Opinion
Argued May 13, 1999
June 21, 1999
Appeal by the defendant from a judgment of the Supreme Court, Queens County (McGann, J.), rendered October 11, 1995, convicting her of murder in the second degree (two counts) and criminal possession of a weapon in the second degree, upon a jury verdict, and imposing sentence.
M. Sue Wycoff, New York, N.Y. (Harold V. Ferguson, Jr., of counsel), for appellant, and appellant pro se.
Richard A. Brown, District Attorney, Kew Gardens, N.Y. (John M. Castellano, Nicoletta J. Caferri, and Maryam N'ha Margo Lipkansky of counsel), for respondent.

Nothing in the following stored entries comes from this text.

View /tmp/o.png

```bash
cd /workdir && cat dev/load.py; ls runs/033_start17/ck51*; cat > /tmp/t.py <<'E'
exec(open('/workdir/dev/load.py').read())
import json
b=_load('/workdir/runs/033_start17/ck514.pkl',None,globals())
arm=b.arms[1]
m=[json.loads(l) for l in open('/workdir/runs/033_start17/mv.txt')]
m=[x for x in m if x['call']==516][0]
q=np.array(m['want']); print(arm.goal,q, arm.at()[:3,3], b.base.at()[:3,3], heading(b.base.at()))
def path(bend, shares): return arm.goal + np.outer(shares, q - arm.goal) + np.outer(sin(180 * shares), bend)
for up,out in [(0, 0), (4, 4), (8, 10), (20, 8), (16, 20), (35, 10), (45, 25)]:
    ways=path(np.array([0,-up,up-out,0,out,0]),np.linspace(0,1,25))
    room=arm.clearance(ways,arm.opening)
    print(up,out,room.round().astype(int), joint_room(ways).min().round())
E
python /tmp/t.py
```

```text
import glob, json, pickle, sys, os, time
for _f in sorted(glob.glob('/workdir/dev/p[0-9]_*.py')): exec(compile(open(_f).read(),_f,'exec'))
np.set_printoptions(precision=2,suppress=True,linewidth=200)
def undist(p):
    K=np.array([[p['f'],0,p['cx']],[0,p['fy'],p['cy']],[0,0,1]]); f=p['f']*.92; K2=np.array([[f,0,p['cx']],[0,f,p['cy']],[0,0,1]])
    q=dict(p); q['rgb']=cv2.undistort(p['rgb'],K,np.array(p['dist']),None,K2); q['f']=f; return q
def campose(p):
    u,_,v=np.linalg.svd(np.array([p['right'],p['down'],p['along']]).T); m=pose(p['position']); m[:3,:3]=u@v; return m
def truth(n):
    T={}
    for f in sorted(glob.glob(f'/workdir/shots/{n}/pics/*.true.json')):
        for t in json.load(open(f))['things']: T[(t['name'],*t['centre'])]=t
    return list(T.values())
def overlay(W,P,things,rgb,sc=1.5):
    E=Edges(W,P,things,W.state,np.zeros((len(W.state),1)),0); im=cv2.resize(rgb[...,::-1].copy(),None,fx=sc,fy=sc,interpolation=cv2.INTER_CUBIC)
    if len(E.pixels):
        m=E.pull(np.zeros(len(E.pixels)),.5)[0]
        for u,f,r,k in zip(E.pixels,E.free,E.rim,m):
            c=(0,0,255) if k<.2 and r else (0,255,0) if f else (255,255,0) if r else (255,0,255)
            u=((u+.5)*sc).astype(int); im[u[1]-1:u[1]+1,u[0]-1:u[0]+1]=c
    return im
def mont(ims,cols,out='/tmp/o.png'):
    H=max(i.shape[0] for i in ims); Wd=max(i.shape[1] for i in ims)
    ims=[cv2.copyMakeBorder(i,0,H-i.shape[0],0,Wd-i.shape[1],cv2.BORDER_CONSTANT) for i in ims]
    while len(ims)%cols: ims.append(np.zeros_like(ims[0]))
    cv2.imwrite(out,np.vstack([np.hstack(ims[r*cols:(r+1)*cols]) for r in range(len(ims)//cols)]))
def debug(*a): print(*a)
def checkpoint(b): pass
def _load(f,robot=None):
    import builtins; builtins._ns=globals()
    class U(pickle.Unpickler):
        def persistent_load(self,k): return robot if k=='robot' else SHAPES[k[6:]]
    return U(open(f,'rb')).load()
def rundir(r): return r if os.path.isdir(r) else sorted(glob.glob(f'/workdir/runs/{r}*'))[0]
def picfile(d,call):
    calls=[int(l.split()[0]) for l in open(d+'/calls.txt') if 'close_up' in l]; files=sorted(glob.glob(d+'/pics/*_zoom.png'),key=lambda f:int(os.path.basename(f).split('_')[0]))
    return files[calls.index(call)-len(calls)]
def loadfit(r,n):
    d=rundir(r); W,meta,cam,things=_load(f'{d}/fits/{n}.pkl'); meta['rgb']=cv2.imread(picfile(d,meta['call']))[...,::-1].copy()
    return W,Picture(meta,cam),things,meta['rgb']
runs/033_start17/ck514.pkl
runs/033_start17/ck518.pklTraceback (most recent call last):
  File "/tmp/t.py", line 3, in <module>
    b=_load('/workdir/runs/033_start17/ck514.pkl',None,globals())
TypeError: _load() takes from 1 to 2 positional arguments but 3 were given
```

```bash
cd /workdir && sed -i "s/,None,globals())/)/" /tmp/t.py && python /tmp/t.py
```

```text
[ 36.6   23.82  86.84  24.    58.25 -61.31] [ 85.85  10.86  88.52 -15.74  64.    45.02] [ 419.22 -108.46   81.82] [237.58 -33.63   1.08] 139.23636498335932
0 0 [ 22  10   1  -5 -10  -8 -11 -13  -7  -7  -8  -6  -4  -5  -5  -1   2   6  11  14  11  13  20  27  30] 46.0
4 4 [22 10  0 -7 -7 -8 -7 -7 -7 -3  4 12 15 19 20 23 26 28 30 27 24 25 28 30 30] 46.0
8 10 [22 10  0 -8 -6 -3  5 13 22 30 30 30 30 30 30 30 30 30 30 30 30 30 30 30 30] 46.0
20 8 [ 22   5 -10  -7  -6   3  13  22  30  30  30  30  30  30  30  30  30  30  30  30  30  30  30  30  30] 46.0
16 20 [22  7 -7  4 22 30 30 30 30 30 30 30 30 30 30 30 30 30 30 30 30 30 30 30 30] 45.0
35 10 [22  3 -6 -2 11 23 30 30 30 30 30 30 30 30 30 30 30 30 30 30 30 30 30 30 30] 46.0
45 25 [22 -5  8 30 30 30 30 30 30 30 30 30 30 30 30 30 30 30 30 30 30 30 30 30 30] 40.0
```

SONDRA MILLER, J.P., DANIEL W. JOY, HOWARD MILLER, SANDRA J. FEUERSTEIN, JJ.
DECISION ORDER
ORDERED that the judgment is affirmed.
The defendant's contention that the evidence was legally insufficient to establish her guilt of intentional murder in the second degree is unpreserved for appellate review ( see, CPL 470.05; People v. Gray, 86 N.Y.2d 10; People v. Udzinski, 146 A.D.2d 245). In any event, viewing the evidence in the light most favorable to the People ( see, People v. Contes, 60 N.Y.2d 620), we find that it was legally sufficient to establish the defendant's guilt beyond a reasonable doubt. Moreover, upon the exercise of our factual review power, we are satisfied that the verdict of guilt was not against the weight of the evidence ( see, CPL 470.15).
Since the defendant specifically waived the right to a charge of extreme emotional disturbance, the court's failure to so charge did not constitute error ( see, People v. Petrovich, 87 N.Y.2d 961; People v. Feris, 144 A.D.2d 691).
The defendant's sentence is not excessive ( see, People v. Suitte, 90 A.D.2d 80).
The defendant's remaining contentions, including those raised in her supplemental pro se brief, are without merit.